Recycling and circular economy on everyone's lips

Recycling, however, was a topic at a striking number of stands. It is clear that the relevant technologies for cotton and other natural fibers are developing quite well. While the necessary technologies for synthetic fibers are known and even exist in laboratory format, industrial scaling is still lacking – at least in Europe. "Post-industrial waste" is already generally recycled, for cost reasons alone. Now, this recycling is also increasingly being used for marketing purposes. Truly revolutionary approaches that have already been scaled up to industrial scale will probably take a few more years. Perhaps we can hope for one at the next Techtextil in two years. Realistically, it will probably take a little longer.

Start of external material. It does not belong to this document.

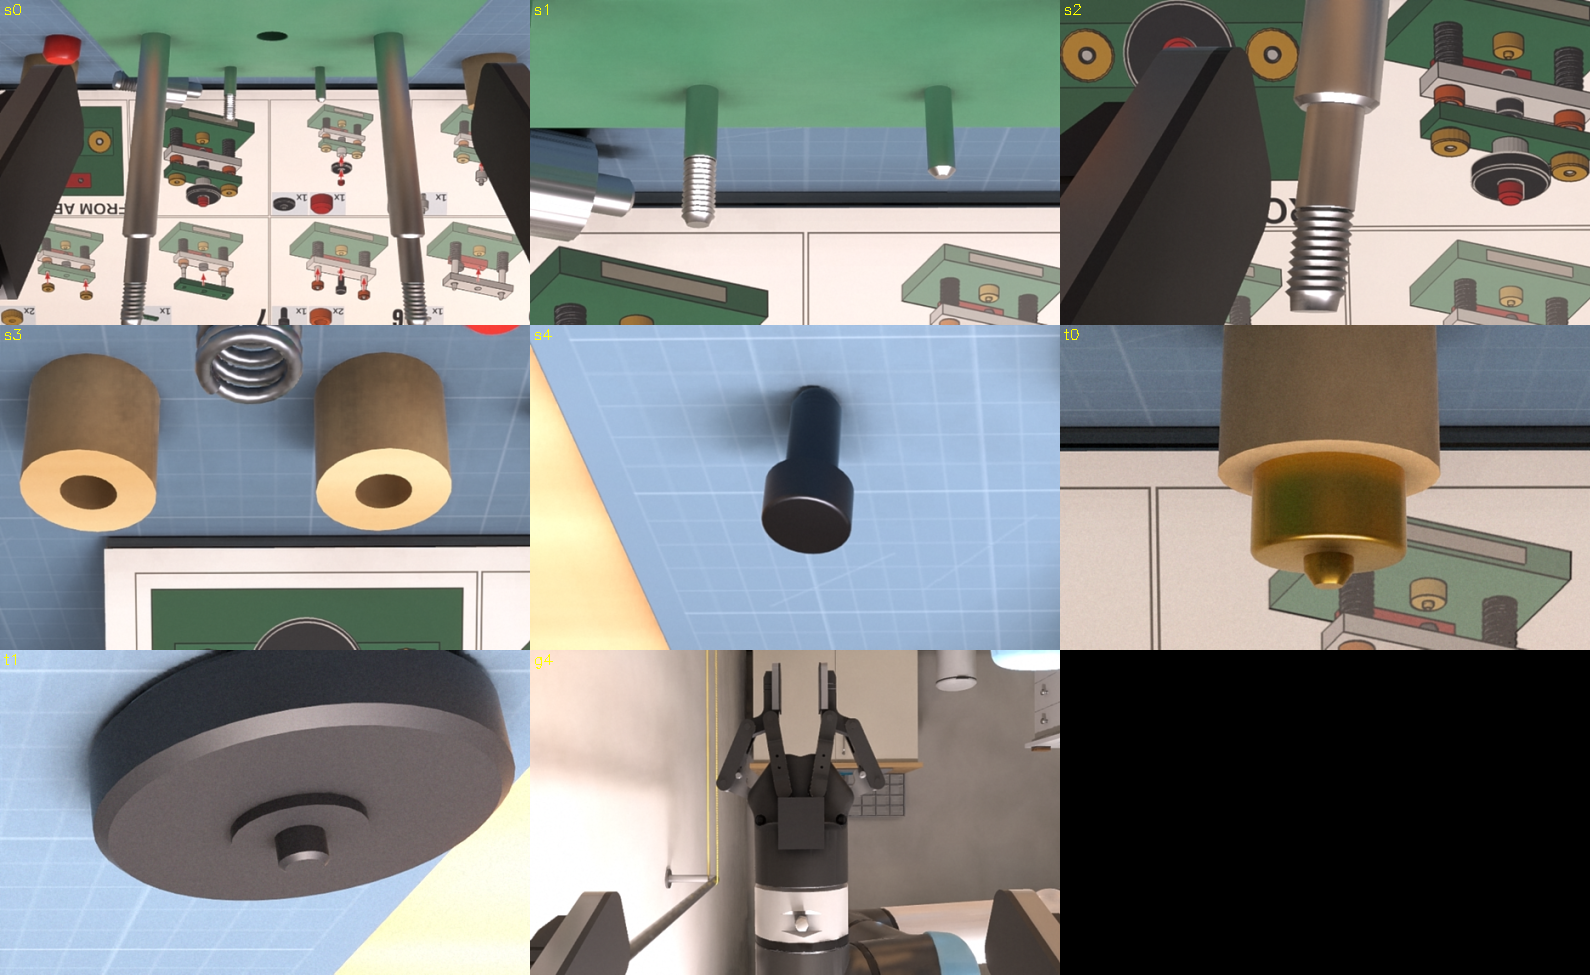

Start-ups and innovations are primarily presenting themselves in the circular economy. Worthy of mention are RE&UP, part of the Turkish Sanko Tekstil Group, and recyc-elit from France. In the area of ​​innovative fibers, the Belgian start-up Noosafiber is demonstrating how they turn lactic acid into fibers that are not only infinitely recyclable but also biodegradable. Also worth mentioning is the start-up SA-Dynamics, which is presenting recyclable insulation materials made from bio-based aerogel fibers. Techtextil also featured a special exhibition for textiles made from natural raw materials, with hemp as the central theme. The Canadian logistics company Unicorp Group showcased its product Vegeto Textiles, a Canadian-made thermal insulation made from hemp.

Overall, however, the topic of sustainability and circularity didn't attract nearly as much attention as expected. Rather, a sense of reluctance was evident. Sustainability wasn't a topic at many booths, and certainly not in the machinery industry. Material manufacturers may also have been cautious, so as not to promise developments that couldn't be realized in the long term.

The mood was good - there were many satisfied faces at the exhibition stands, and it seemed that the mood among the material manufacturers was better than among the machine manufacturers.

A strong sign in any case

All in all, it was nice to queue at the trade fair entrance in the morning, to meet many like-minded people, to see textile enthusiasts from many countries of the world in the packed restaurants of the city in the evening and thus to have the feeling that the industry is alive and that it is heading towards a promising future.

In any case, I'm already looking forward to the next Techtextil/Texprocess in Frankfurt in two years. But it might also make sense to visit ITMA Asia in Shanghai in fall 2024 or Singapore in 2025. Perhaps the textile and clothing industry has long since left Europe, and real innovations will take place in other parts of the world in the future.